Government serves everyone in a community and we need to do better at serving the hard to reach. We serve the young and the old; the rich and the poor; the religious and the non-religious. We serve you regardless of where you are on whatever spectrum. We serve people who are visiting relatives or just passing through; we serve people who commute from other communities to work here.

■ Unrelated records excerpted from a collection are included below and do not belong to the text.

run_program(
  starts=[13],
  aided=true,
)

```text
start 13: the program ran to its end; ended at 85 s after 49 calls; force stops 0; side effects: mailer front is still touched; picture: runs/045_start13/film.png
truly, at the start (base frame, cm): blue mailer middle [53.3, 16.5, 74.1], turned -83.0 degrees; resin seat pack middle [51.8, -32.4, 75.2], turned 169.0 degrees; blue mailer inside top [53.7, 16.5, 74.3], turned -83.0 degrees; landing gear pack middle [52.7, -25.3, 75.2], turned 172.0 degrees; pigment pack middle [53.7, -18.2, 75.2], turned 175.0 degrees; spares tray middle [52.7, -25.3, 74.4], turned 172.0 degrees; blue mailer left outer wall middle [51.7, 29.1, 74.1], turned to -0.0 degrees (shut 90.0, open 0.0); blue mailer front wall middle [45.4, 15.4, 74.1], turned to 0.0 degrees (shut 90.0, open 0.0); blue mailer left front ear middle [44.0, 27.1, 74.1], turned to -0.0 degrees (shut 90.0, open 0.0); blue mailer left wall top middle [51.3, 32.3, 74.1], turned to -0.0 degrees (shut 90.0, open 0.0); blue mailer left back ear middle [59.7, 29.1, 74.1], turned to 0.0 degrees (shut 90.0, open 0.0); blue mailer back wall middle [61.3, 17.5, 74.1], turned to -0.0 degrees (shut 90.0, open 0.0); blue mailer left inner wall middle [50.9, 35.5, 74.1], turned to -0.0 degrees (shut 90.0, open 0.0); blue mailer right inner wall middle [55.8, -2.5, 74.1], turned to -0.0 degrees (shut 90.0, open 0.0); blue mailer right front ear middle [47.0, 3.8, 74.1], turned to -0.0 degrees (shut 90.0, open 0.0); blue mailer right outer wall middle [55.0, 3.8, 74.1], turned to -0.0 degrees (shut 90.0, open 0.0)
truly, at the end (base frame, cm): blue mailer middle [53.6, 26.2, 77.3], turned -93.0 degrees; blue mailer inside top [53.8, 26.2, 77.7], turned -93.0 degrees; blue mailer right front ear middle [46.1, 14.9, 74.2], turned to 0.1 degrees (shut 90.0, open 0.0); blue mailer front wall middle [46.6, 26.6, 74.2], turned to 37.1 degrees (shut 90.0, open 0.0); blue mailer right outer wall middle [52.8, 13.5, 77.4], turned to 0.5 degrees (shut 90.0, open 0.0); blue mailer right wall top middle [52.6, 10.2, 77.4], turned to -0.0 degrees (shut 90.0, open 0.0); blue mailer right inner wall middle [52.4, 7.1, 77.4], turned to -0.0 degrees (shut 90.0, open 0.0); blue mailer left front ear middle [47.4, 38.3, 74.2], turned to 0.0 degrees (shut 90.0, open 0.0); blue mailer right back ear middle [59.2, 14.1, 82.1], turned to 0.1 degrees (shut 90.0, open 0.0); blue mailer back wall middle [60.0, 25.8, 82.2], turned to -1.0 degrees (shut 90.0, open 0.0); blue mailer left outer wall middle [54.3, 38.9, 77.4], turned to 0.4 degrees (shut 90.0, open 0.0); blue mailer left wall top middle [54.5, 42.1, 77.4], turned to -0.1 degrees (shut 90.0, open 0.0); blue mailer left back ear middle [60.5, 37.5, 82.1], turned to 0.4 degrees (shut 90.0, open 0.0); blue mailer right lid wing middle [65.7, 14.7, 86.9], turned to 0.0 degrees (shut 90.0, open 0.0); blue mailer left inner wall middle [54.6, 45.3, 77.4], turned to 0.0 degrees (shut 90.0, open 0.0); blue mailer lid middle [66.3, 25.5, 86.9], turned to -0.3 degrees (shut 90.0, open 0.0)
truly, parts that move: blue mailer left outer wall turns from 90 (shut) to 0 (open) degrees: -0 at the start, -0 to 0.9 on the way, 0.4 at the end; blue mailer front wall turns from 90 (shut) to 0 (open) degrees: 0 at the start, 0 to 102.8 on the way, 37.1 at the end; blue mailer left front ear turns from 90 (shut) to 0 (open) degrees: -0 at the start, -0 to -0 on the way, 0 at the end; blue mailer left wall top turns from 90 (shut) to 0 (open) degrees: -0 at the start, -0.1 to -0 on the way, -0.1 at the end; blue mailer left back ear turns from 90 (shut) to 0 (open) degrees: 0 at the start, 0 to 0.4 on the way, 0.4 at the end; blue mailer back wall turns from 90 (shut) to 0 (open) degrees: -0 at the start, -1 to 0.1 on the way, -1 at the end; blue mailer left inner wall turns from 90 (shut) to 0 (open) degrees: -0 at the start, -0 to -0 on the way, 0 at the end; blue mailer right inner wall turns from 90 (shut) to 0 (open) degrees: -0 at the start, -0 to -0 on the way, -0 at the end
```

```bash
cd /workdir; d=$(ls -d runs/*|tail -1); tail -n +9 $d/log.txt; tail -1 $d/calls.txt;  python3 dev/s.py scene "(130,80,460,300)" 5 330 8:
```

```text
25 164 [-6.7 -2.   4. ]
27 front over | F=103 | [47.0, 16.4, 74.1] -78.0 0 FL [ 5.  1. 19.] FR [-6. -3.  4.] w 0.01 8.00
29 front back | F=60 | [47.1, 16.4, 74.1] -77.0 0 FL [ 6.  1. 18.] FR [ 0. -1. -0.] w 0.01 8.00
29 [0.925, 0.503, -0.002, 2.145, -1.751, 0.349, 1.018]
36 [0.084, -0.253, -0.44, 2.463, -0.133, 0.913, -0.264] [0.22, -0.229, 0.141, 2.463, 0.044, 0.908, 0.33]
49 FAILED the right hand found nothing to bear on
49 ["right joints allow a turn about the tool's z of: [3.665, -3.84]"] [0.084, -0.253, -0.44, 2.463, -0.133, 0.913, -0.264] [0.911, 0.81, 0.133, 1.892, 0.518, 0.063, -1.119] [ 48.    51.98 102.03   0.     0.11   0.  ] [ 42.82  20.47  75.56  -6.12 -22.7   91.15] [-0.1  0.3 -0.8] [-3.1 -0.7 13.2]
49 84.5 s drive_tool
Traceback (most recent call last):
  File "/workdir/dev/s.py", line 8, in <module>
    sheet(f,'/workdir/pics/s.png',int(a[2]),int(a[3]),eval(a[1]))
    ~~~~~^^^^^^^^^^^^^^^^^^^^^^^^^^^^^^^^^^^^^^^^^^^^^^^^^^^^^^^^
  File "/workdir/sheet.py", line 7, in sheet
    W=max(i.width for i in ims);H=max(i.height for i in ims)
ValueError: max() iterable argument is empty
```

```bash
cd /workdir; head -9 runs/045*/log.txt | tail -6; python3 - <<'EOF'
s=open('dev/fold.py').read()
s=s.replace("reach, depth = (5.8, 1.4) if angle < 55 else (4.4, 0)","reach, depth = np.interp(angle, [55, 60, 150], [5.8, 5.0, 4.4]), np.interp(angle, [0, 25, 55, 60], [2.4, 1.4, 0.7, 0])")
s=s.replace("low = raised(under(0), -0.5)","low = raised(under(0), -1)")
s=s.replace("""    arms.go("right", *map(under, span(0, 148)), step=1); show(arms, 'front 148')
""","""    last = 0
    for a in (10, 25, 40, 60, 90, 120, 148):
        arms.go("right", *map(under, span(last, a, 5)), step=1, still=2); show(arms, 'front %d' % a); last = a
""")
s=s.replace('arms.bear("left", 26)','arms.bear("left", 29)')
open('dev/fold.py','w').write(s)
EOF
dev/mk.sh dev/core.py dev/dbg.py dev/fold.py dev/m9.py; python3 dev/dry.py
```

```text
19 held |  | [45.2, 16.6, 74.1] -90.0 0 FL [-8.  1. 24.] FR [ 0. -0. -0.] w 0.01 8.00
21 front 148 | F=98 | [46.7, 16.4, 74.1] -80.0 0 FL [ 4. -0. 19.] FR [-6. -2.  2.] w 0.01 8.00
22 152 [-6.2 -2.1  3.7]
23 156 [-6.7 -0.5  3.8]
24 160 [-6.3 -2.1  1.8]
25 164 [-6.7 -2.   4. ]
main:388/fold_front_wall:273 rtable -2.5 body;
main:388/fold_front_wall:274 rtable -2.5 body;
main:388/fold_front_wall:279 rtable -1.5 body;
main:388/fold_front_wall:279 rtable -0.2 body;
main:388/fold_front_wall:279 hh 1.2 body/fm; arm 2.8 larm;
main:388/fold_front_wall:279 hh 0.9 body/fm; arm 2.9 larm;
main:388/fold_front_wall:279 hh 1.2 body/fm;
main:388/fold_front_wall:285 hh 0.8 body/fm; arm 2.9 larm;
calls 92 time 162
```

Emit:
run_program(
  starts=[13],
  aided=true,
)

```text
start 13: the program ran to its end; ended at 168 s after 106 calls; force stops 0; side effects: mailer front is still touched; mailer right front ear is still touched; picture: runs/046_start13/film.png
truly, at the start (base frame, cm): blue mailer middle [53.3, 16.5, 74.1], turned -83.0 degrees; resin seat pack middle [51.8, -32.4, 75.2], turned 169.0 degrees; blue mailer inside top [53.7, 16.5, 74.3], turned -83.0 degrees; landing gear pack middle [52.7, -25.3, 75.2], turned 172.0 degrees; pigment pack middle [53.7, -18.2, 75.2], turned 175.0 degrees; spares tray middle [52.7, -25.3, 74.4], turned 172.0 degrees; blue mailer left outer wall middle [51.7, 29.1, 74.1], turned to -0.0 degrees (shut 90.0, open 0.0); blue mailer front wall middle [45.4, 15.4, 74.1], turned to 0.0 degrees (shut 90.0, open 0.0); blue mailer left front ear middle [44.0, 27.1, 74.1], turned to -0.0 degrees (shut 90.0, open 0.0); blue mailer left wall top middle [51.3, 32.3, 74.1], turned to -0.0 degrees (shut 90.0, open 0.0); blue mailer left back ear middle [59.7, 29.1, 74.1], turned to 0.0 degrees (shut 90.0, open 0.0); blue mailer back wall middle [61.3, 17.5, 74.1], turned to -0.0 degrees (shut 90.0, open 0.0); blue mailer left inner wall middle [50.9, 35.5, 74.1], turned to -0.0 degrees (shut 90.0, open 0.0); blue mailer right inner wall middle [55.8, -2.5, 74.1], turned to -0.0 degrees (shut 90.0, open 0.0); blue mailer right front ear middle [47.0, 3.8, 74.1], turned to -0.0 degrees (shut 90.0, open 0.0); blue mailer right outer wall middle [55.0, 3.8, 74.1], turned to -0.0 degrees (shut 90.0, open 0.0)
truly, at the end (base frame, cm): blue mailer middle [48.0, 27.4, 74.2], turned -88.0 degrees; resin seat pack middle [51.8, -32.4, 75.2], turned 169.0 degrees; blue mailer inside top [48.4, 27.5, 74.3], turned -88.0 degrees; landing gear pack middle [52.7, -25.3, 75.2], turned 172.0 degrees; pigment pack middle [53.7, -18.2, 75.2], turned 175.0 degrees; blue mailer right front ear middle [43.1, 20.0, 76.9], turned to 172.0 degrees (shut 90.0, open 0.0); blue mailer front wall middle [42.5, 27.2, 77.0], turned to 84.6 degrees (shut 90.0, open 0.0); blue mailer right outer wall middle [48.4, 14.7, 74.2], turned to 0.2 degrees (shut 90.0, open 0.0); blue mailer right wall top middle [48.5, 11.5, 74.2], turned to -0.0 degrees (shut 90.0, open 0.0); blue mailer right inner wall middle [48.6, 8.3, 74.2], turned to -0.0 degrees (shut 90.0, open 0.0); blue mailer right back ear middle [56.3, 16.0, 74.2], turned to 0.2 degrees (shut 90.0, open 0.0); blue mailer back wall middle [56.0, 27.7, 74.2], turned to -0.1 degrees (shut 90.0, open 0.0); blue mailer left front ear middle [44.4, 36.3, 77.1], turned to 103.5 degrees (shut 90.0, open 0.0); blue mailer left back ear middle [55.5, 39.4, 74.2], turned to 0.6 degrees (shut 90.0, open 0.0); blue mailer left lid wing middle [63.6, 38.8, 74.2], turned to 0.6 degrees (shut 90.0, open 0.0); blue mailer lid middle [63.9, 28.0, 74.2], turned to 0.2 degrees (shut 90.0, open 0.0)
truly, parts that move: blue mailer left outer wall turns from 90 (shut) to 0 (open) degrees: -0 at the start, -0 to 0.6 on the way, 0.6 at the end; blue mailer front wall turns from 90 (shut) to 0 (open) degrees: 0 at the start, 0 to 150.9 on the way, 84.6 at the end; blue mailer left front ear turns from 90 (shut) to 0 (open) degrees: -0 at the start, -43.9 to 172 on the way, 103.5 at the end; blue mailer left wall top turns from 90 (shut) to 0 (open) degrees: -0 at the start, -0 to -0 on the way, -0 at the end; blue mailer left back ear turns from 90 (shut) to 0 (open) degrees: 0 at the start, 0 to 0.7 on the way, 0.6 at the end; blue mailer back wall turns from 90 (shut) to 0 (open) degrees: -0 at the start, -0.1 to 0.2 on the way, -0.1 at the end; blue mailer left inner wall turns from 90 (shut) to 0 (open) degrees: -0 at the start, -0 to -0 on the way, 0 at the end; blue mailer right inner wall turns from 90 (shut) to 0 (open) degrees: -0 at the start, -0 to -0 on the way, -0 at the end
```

Often, this means we need to do a better job:
- Translating information into other languages;
- Providing information in a variety of ways (email, text, social media, signage, direct mail);
- Making the wording on City Council agendas and staff reports clear enough for a 5th grader to understand;
- Being compelling and using creative ways to grab people’s attention;
- Holding meetings in neighborhoods and offering childcare;
- Posting fewer PDFS and making sure the ones you have are at least searchable;
- Allowing people to easily provide feedback on issues from their phone;
- Making our websites mobile-friendly;
- (This list goes on and on…)
There’s also something we can do that’s really, really easy. Stop using the word ‘Citizen.’ Just use different words. Like resident, or community, or people.
Last year, Jamie Lee wrote a great article about this. She says we should be more inclusive and I agree. Plus, this is really, really easy to do. We just have to use different words.
In 2013, Seattle banned the use of the word in official City communications and were ridiculed by right-wing media outlets. They probably got death threats from the same people that sent them to me after I wrote an ordinance regulating second-hand smoke that protects people living in multi-family housing.
Here’s the thing: this is really easy to do. All we have to do is use different words. It’s not a big deal. Just say residents, or community, or people. It’s a really simple thing we can do to be more inclusive. The other things I listed – they are a little bit harder. We need to do them, too.